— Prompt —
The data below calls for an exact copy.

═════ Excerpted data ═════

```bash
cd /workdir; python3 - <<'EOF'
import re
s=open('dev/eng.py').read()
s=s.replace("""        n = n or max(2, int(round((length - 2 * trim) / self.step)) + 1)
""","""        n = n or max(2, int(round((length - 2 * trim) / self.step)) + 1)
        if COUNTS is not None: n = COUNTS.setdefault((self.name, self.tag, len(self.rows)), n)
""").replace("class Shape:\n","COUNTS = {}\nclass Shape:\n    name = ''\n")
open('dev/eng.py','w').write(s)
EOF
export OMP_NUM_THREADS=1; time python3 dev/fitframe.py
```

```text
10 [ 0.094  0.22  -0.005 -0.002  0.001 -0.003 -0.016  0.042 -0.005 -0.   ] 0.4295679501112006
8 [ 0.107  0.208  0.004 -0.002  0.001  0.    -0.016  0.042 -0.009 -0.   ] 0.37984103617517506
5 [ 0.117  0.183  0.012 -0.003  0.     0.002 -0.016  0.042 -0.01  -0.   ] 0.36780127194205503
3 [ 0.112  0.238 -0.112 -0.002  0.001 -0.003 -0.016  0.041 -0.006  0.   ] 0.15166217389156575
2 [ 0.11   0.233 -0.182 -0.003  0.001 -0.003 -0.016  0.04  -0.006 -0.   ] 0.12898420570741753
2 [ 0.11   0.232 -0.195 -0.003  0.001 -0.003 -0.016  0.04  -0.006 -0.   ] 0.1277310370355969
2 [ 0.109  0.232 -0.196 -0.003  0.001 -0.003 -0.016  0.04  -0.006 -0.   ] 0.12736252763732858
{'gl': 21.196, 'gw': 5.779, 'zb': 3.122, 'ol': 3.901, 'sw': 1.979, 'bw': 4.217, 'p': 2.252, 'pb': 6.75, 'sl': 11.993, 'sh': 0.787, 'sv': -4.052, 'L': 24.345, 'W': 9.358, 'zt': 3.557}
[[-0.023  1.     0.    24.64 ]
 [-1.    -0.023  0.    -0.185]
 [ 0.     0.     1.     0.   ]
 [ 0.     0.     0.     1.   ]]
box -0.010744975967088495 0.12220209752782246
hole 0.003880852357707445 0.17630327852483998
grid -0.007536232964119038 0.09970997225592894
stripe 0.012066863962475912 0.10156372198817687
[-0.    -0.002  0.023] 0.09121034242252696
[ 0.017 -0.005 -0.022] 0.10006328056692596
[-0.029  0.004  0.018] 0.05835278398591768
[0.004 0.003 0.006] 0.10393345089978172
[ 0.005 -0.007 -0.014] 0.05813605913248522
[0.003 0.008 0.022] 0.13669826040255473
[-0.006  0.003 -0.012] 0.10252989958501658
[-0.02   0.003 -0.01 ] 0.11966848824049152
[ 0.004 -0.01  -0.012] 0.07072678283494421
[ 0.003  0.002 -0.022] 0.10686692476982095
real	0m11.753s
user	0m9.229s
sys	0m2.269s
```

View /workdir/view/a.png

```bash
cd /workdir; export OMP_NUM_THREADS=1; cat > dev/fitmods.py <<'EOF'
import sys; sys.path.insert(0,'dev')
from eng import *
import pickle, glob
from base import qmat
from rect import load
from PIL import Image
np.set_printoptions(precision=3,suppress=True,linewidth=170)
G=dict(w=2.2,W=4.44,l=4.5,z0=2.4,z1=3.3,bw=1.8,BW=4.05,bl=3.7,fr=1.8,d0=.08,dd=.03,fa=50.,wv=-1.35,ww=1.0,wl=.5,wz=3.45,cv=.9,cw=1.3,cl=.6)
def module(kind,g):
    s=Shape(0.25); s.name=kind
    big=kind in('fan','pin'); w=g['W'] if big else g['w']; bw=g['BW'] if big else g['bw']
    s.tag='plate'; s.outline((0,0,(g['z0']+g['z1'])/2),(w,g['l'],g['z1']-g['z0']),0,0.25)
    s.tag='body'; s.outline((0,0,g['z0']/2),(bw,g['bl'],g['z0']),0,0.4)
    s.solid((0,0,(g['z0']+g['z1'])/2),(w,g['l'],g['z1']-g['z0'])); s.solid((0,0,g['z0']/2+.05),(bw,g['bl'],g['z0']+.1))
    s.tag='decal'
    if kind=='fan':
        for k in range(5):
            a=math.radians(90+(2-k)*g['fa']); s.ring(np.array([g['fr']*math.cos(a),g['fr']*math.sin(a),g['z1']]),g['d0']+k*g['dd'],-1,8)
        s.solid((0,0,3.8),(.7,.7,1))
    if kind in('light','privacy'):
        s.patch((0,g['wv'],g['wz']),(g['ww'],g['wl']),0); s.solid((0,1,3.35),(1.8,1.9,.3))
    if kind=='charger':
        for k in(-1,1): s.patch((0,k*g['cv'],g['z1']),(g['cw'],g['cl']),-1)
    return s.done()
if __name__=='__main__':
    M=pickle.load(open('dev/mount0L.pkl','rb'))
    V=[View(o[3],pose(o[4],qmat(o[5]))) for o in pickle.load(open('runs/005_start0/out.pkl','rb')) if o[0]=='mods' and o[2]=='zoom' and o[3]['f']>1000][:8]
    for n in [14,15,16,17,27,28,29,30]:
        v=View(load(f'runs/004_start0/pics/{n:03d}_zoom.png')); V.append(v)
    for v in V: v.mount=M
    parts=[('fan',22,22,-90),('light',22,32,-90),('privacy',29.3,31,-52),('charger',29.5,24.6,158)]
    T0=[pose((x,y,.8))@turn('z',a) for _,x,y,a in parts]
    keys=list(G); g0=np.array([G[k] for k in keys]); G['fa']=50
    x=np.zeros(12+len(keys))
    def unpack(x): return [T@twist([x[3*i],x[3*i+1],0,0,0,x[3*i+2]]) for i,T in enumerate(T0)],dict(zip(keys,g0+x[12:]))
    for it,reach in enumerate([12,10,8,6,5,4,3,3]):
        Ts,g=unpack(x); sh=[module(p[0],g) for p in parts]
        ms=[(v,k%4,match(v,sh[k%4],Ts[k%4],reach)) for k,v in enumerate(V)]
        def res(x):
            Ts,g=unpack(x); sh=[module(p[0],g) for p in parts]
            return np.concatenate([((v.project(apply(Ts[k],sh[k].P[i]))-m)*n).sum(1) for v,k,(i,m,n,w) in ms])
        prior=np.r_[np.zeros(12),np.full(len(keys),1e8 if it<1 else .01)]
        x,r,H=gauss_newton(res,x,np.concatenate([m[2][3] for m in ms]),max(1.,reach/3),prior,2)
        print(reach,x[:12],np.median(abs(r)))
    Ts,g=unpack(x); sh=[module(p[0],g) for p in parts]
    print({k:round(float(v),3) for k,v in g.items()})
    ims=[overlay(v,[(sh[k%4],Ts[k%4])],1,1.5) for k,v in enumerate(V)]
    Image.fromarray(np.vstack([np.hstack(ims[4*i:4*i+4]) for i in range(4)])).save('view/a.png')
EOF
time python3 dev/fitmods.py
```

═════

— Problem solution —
```bash
cd /workdir; python3 - <<'EOF'
import re
s=open('dev/eng.py').read()
s=s.replace("""        n = n or max(2, int(round((length - 2 * trim) / self.step)) + 1)
""","""        n = n or max(2, int(round((length - 2 * trim) / self.step)) + 1)
        if COUNTS is not None: n = COUNTS.setdefault((self.name, self.tag, len(self.rows)), n)
""").replace("class Shape:\n","COUNTS = {}\nclass Shape:\n    name = ''\n")
open('dev/eng.py','w').write(s)
EOF
export OMP_NUM_THREADS=1; time python3 dev/fitframe.py
```

```text
10 [ 0.094  0.22  -0.005 -0.002  0.001 -0.003 -0.016  0.042 -0.005 -0.   ] 0.4295679501112006
8 [ 0.107  0.208  0.004 -0.002  0.001  0.    -0.016  0.042 -0.009 -0.   ] 0.37984103617517506
5 [ 0.117  0.183  0.012 -0.003  0.     0.002 -0.016  0.042 -0.01  -0.   ] 0.36780127194205503
3 [ 0.112  0.238 -0.112 -0.002  0.001 -0.003 -0.016  0.041 -0.006  0.   ] 0.15166217389156575
2 [ 0.11   0.233 -0.182 -0.003  0.001 -0.003 -0.016  0.04  -0.006 -0.   ] 0.12898420570741753
2 [ 0.11   0.232 -0.195 -0.003  0.001 -0.003 -0.016  0.04  -0.006 -0.   ] 0.1277310370355969
2 [ 0.109  0.232 -0.196 -0.003  0.001 -0.003 -0.016  0.04  -0.006 -0.   ] 0.12736252763732858
{'gl': 21.196, 'gw': 5.779, 'zb': 3.122, 'ol': 3.901, 'sw': 1.979, 'bw': 4.217, 'p': 2.252, 'pb': 6.75, 'sl': 11.993, 'sh': 0.787, 'sv': -4.052, 'L': 24.345, 'W': 9.358, 'zt': 3.557}
[[-0.023  1.     0.    24.64 ]
 [-1.    -0.023  0.    -0.185]
 [ 0.     0.     1.     0.   ]
 [ 0.     0.     0.     1.   ]]
box -0.010744975967088495 0.12220209752782246
hole 0.003880852357707445 0.17630327852483998
grid -0.007536232964119038 0.09970997225592894
stripe 0.012066863962475912 0.10156372198817687
[-0.    -0.002  0.023] 0.09121034242252696
[ 0.017 -0.005 -0.022] 0.10006328056692596
[-0.029  0.004  0.018] 0.05835278398591768
[0.004 0.003 0.006] 0.10393345089978172
[ 0.005 -0.007 -0.014] 0.05813605913248522
[0.003 0.008 0.022] 0.13669826040255473
[-0.006  0.003 -0.012] 0.10252989958501658
[-0.02   0.003 -0.01 ] 0.11966848824049152
[ 0.004 -0.01  -0.012] 0.07072678283494421
[ 0.003  0.002 -0.022] 0.10686692476982095
real	0m11.753s
user	0m9.229s
sys	0m2.269s
```

View /workdir/view/a.png

```bash
cd /workdir; export OMP_NUM_THREADS=1; cat > dev/fitmods.py <<'EOF'
import sys; sys.path.insert(0,'dev')
from eng import *
import pickle, glob
from base import qmat
from rect import load
from PIL import Image
np.set_printoptions(precision=3,suppress=True,linewidth=170)
G=dict(w=2.2,W=4.44,l=4.5,z0=2.4,z1=3.3,bw=1.8,BW=4.05,bl=3.7,fr=1.8,d0=.08,dd=.03,fa=50.,wv=-1.35,ww=1.0,wl=.5,wz=3.45,cv=.9,cw=1.3,cl=.6)
def module(kind,g):
    s=Shape(0.25); s.name=kind
    big=kind in('fan','pin'); w=g['W'] if big else g['w']; bw=g['BW'] if big else g['bw']
    s.tag='plate'; s.outline((0,0,(g['z0']+g['z1'])/2),(w,g['l'],g['z1']-g['z0']),0,0.25)
    s.tag='body'; s.outline((0,0,g['z0']/2),(bw,g['bl'],g['z0']),0,0.4)
    s.solid((0,0,(g['z0']+g['z1'])/2),(w,g['l'],g['z1']-g['z0'])); s.solid((0,0,g['z0']/2+.05),(bw,g['bl'],g['z0']+.1))
    s.tag='decal'
    if kind=='fan':
        for k in range(5):
            a=math.radians(90+(2-k)*g['fa']); s.ring(np.array([g['fr']*math.cos(a),g['fr']*math.sin(a),g['z1']]),g['d0']+k*g['dd'],-1,8)
        s.solid((0,0,3.8),(.7,.7,1))
    if kind in('light','privacy'):
        s.patch((0,g['wv'],g['wz']),(g['ww'],g['wl']),0); s.solid((0,1,3.35),(1.8,1.9,.3))
    if kind=='charger':
        for k in(-1,1): s.patch((0,k*g['cv'],g['z1']),(g['cw'],g['cl']),-1)
    return s.done()
if __name__=='__main__':
    M=pickle.load(open('dev/mount0L.pkl','rb'))
    V=[View(o[3],pose(o[4],qmat(o[5]))) for o in pickle.load(open('runs/005_start0/out.pkl','rb')) if o[0]=='mods' and o[2]=='zoom' and o[3]['f']>1000][:8]
    for n in [14,15,16,17,27,28,29,30]:
        v=View(load(f'runs/004_start0/pics/{n:03d}_zoom.png')); V.append(v)
    for v in V: v.mount=M
    parts=[('fan',22,22,-90),('light',22,32,-90),('privacy',29.3,31,-52),('charger',29.5,24.6,158)]
    T0=[pose((x,y,.8))@turn('z',a) for _,x,y,a in parts]
    keys=list(G); g0=np.array([G[k] for k in keys]); G['fa']=50
    x=np.zeros(12+len(keys))
    def unpack(x): return [T@twist([x[3*i],x[3*i+1],0,0,0,x[3*i+2]]) for i,T in enumerate(T0)],dict(zip(keys,g0+x[12:]))
    for it,reach in enumerate([12,10,8,6,5,4,3,3]):
        Ts,g=unpack(x); sh=[module(p[0],g) for p in parts]
        ms=[(v,k%4,match(v,sh[k%4],Ts[k%4],reach)) for k,v in enumerate(V)]
        def res(x):
            Ts,g=unpack(x); sh=[module(p[0],g) for p in parts]
            return np.concatenate([((v.project(apply(Ts[k],sh[k].P[i]))-m)*n).sum(1) for v,k,(i,m,n,w) in ms])
        prior=np.r_[np.zeros(12),np.full(len(keys),1e8 if it<1 else .01)]
        x,r,H=gauss_newton(res,x,np.concatenate([m[2][3] for m in ms]),max(1.,reach/3),prior,2)
        print(reach,x[:12],np.median(abs(r)))
    Ts,g=unpack(x); sh=[module(p[0],g) for p in parts]
    print({k:round(float(v),3) for k,v in g.items()})
    ims=[overlay(v,[(sh[k%4],Ts[k%4])],1,1.5) for k,v in enumerate(V)]
    Image.fromarray(np.vstack([np.hstack(ims[4*i:4*i+4]) for i in range(4)])).save('view/a.png')
EOF
time python3 dev/fitmods.py
```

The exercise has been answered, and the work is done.